На перекрёстке у знака «Автобусная остановка» трое попрощались и разошлись по разные стороны.
– Ты звони, если вдруг надо поговорить, обязательно звони, – на прощание произнёс тихо Женя, крепче обычного обняв Толмачёва.
Наташа скромно чмокнула парня в щёку, скомкано оставив своё обещание:
– Ты и мне звони, понял? В любое время я буду тебя слушать и держать рот на замке.

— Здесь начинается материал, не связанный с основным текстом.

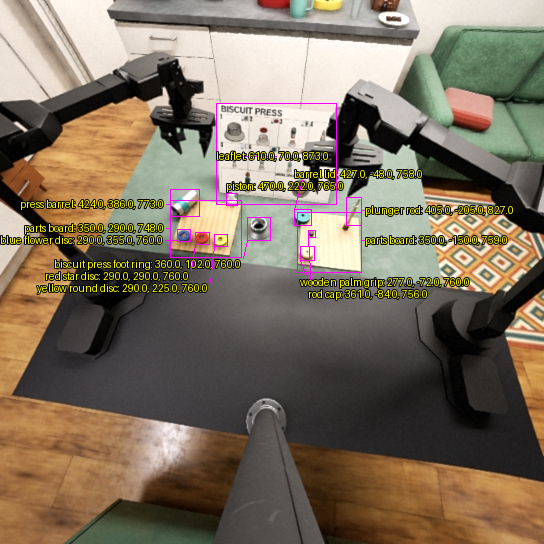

Толмачёв ничего не ответил. Сухо кивнул вместо "пока". Надо бы многое сделать. Им, как самым близким сейчас, в моменте, сказать, что из всех друзей они есть те, кто ему нужен. Каждый день. Видеть чужую, суматошную жизнь всегда доставляет какие-то маленькие радости. Но это было недавно, а теперь перестало мелькать перед карими глазами разноцветными красками. Только белое и серое. Сегодня, завтра и далее по сентябрьским будним.
Работа? Помощи ноль.
Дни Толмачёва стали сливаться в один час. События в них, что вспышка – пропадали из памяти спустя пару секунд. Мама заезжала. Она что-то по привычке спешно тараторила, гладила ладонью плечи сына, но он не запомнил как она смотрела на него в этот момент. Бокал ночью выскользнул из рук и разбился, а он не запомнил, что штраф ему тут же простили. За него кто-то другой запоминает жизнь. Настоящий Никита в шесть утра стоял на лестничной площадке и, открыв настеж дверь своей квартиры, смотрел вглубь коридора. Перед его глазами открывался вид мрачный, всегда теперь тёмный. Комнаты стынут без тепла, постель пуста без любви и в кармане его лежит маленькая горстка сладостей из бара не для кого. Руки хотят быстро закрыть квартиру на замок и уехать куда угодно. Убежать скорее. Навсегда. Но сколько будут продолжаться эти побеги? Всю жизнь? Он сделал шаг навстречу пустоте, когда закрыл глаза. Жутко. Под кожей кровь похолодела. Нужно только дождаться, когда утренний солнечный свет проникнет в квартиру. Волнение отступит и перестанет бить по голове. Но Диана всё ещё была здесь. Сентябрь уже заканчивался, а её смерть продолжалась. У порога Толмачёв замирал в оцепенении и видел фигуру с знакомыми очертаниями: контур пухлых губ, тонкие пальцы рук, скульптурная линия шеи и профиль обрисован тенью стен. Он выдыхал волнуясь, что спугнёт её присутствие и больше никогда не сможет видеть. Дрожал, когда тень становилась всё ближе и ближе. Поиграли в обман и хватит. Но её призрак уходить не спешил. Она обнимала за плечи, водила своим носиком по затылку, сжимала в тиски талию Толмачёва. Если это не к врачам, то что это? Он скривился от страха, перестав дышать, и сполз на пол вниз. Отчётливо слышать шорох, знать её ласки как наяву, как будто она ещё жива, становится личной психушкой. Ник закрывал уши, чтобы не слышать обрывки её ладного голоса в голове. В панике жмурился, как только за тёмной занавеской покажутся её счастливые зелёные глаза и улыбка во весь рот. Пол скрипнул. Вжимаясь в стену Никита прижал голову к коленям. Пусть она уйдёт. Пусть только уйдёт, если уже не может быть рядом.